5. Il résulte de l'article 21-16 du code civil que la résidence en France est une condition de l'acquisition de la nationalité française par décision de l'autorité publique. Dès lors, le 2° de l'article 21-26 du code civil est applicable au litige en tant que ce texte s'applique à l'acquisition de la nationalité française par décision de l'autorité publique, par naturalisation en application de l'article 21-15 du code civil.

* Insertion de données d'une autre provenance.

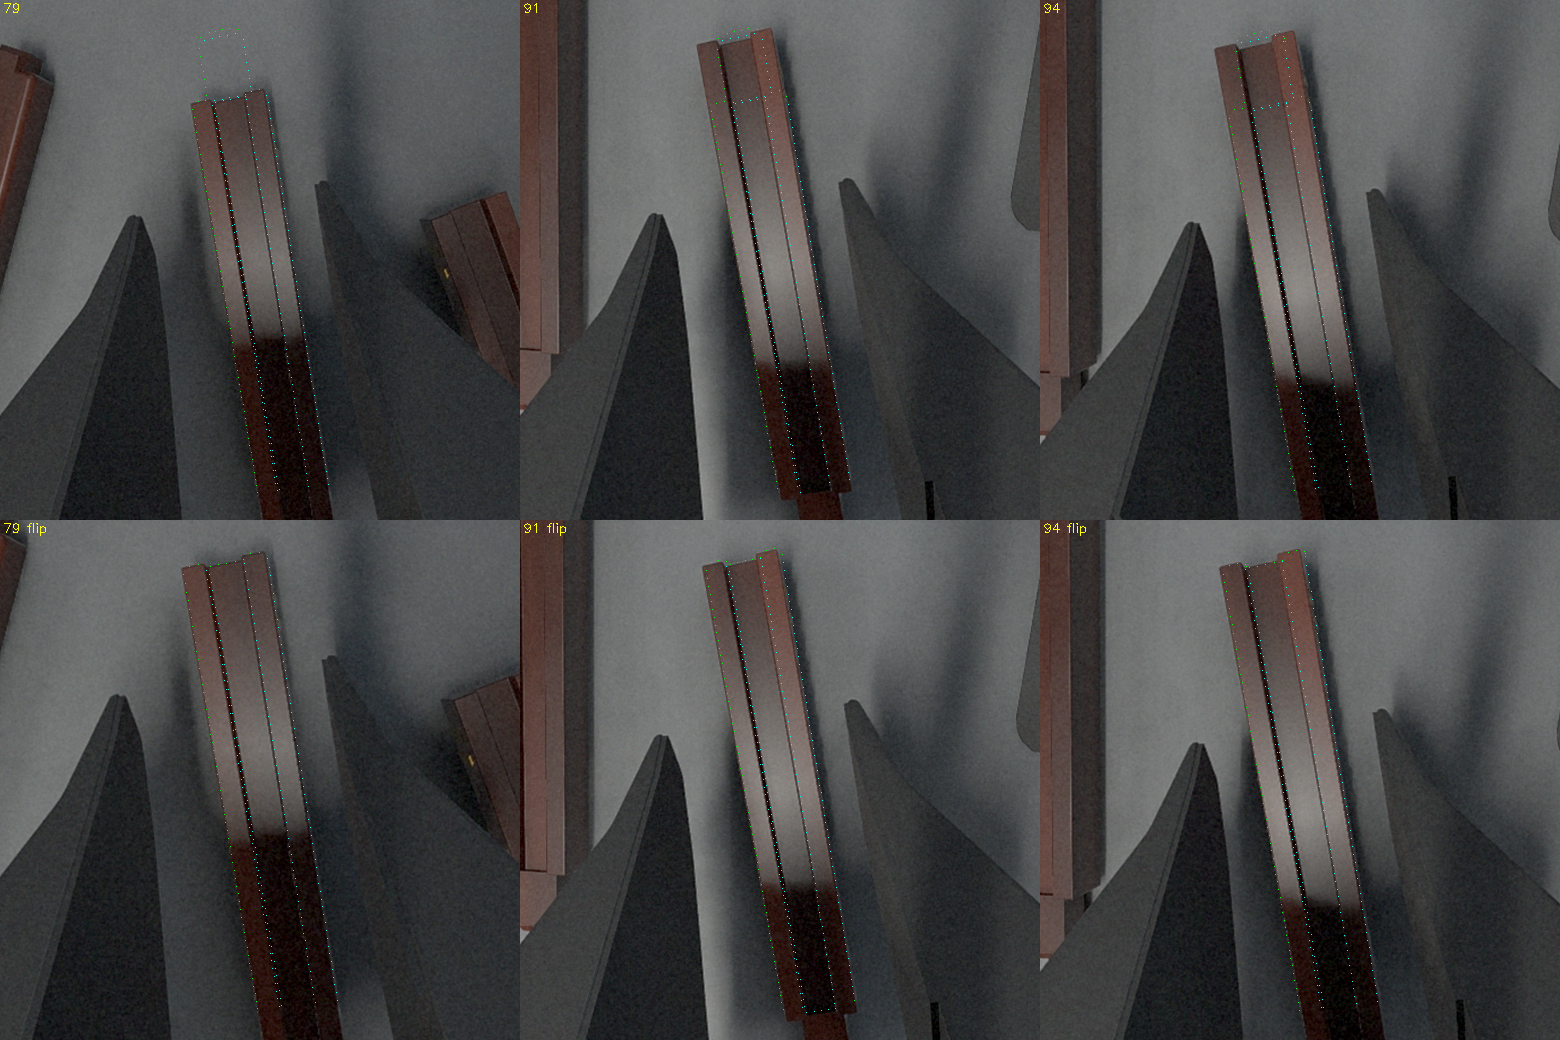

6. La naturalisation, qui n'est pas une liberté dès lors que son bénéfice est subordonné à une décision préalable de l'autorité publique, n'est pas non plus un droit. Elle n'est pas au nombre des droits et libertés garantis par la Constitution. Dès lors, le 2° de l'article 21-26 du code civil, en ce qu'il prévoit que sont désignés par décret les pays en union douanière avec la France dans lesquels le séjour est assimilé à la résidence en France lorsque cette résidence constitue une condition de la naturalisation, n'affecte pas par lui-même un droit ou une liberté que la Constitution garantit. Ne privant d'aucune garantie les droits et libertés attachés à la nationalité française ou en découlant, il ne méconnaît pas non plus l'article 3 de la Constitution.

7. Il résulte de ce qui précède que la question prioritaire de constitutionnalité posée par M. B est, au sens de l'article 23-2 de l'ordonnance du 7 novembre 1958, dépourvue de caractère sérieux. Dès lors, il n'y a pas lieu de la transmettre au Conseil d'Etat.

 

O R D O N N E :

Article 1er : Il n'y a pas lieu de transmettre au Conseil d'Etat la question prioritaire de constitutionnalité posée par M. B.

Article 2 : La présente ordonnance sera notifiée à M. A B et au ministre de l'intérieur et des outre-mer.

Fait à Nantes, le 27 décembre 2022.

Le président,

A. DURUP DE BALEINE

La République mande et ordonne au ministre de l'intérieur et des outre-mer en ce qui le concerne ou à tous commissaires de justice à ce requis en ce qui concerne les voies de droit commun contre les parties privées, de pourvoir à l'exécution de la présente décision.